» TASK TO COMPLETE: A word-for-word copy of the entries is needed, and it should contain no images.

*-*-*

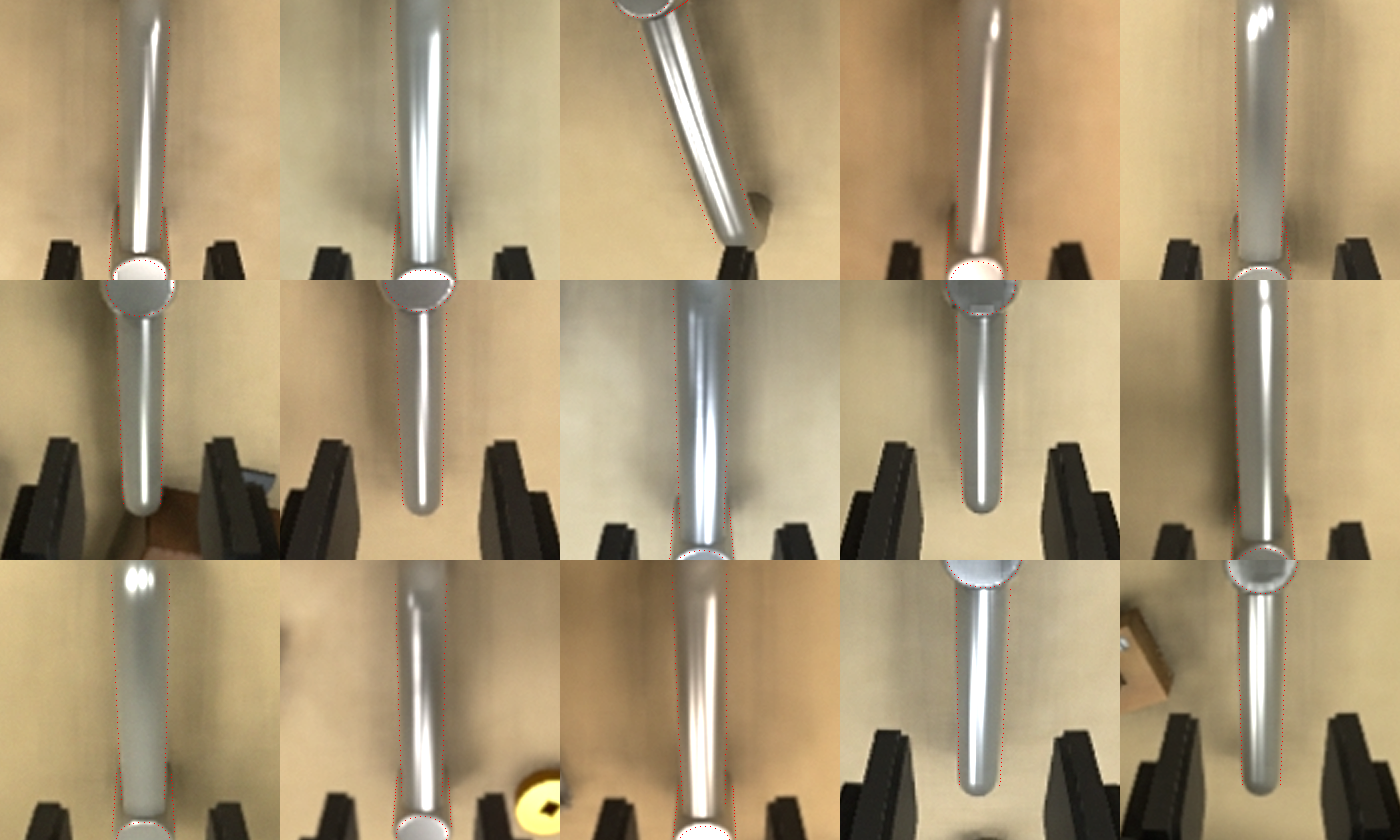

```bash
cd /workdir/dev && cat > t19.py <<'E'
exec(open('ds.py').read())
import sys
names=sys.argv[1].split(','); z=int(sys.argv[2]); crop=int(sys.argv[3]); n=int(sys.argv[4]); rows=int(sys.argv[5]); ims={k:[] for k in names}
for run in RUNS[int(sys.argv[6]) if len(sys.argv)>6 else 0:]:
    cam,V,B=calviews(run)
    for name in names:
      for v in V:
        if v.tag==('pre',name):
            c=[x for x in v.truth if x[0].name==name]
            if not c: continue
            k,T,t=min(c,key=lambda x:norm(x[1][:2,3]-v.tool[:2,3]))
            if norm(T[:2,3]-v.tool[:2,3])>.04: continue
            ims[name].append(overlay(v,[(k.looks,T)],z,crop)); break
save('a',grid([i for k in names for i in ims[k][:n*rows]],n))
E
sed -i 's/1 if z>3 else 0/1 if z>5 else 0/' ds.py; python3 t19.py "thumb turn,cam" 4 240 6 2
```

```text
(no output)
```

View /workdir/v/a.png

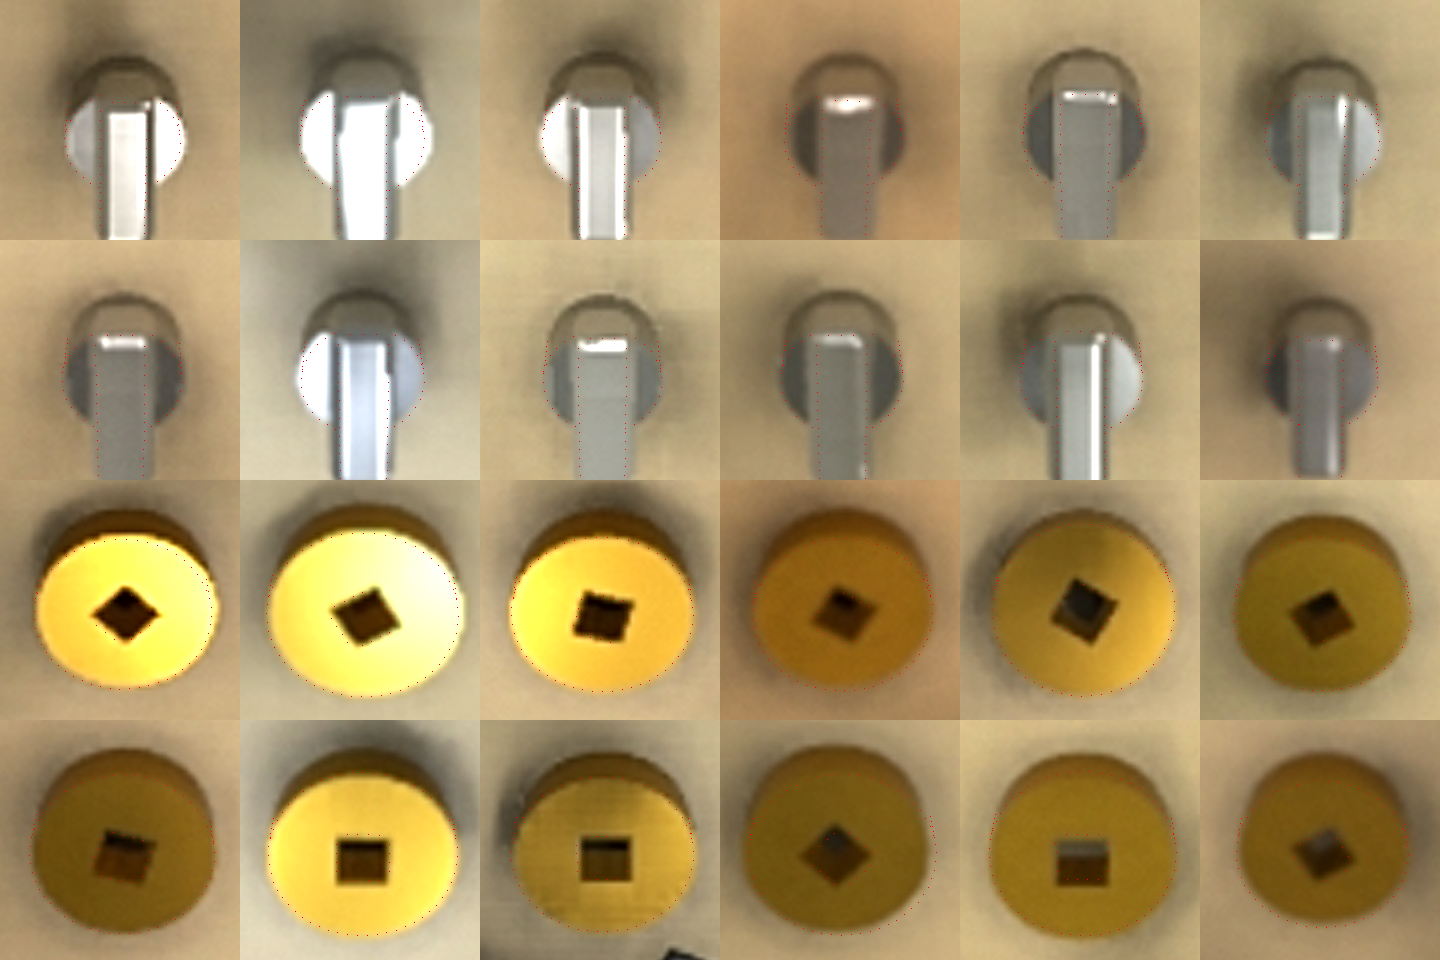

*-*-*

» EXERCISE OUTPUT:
```bash
cd /workdir/dev && cat > t19.py <<'E'
exec(open('ds.py').read())
import sys
names=sys.argv[1].split(','); z=int(sys.argv[2]); crop=int(sys.argv[3]); n=int(sys.argv[4]); rows=int(sys.argv[5]); ims={k:[] for k in names}
for run in RUNS[int(sys.argv[6]) if len(sys.argv)>6 else 0:]:
    cam,V,B=calviews(run)
    for name in names:
      for v in V:
        if v.tag==('pre',name):
            c=[x for x in v.truth if x[0].name==name]
            if not c: continue
            k,T,t=min(c,key=lambda x:norm(x[1][:2,3]-v.tool[:2,3]))
            if norm(T[:2,3]-v.tool[:2,3])>.04: continue
            ims[name].append(overlay(v,[(k.looks,T)],z,crop)); break
save('a',grid([i for k in names for i in ims[k][:n*rows]],n))
E
sed -i 's/1 if z>3 else 0/1 if z>5 else 0/' ds.py; python3 t19.py "thumb turn,cam" 4 240 6 2
```

```text
(no output)
```

View /workdir/v/a.png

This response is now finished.